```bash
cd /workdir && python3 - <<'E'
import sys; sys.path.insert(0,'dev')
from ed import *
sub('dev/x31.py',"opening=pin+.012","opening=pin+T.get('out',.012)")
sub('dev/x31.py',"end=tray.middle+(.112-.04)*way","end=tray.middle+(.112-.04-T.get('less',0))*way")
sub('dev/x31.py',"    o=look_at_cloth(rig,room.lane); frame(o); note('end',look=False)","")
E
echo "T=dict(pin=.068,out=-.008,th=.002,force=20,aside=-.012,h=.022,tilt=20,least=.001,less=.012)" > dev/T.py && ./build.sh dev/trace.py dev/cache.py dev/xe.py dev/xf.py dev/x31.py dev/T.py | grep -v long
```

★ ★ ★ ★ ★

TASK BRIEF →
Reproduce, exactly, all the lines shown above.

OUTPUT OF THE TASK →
```bash
cd /workdir && python3 - <<'E'
import sys; sys.path.insert(0,'dev')
from ed import *
sub('dev/x31.py',"opening=pin+.012","opening=pin+T.get('out',.012)")
sub('dev/x31.py',"end=tray.middle+(.112-.04)*way","end=tray.middle+(.112-.04-T.get('less',0))*way")
sub('dev/x31.py',"    o=look_at_cloth(rig,room.lane); frame(o); note('end',look=False)","")
E
echo "T=dict(pin=.068,out=-.008,th=.002,force=20,aside=-.012,h=.022,tilt=20,least=.001,less=.012)" > dev/T.py && ./build.sh dev/trace.py dev/cache.py dev/xe.py dev/xf.py dev/x31.py dev/T.py | grep -v long
```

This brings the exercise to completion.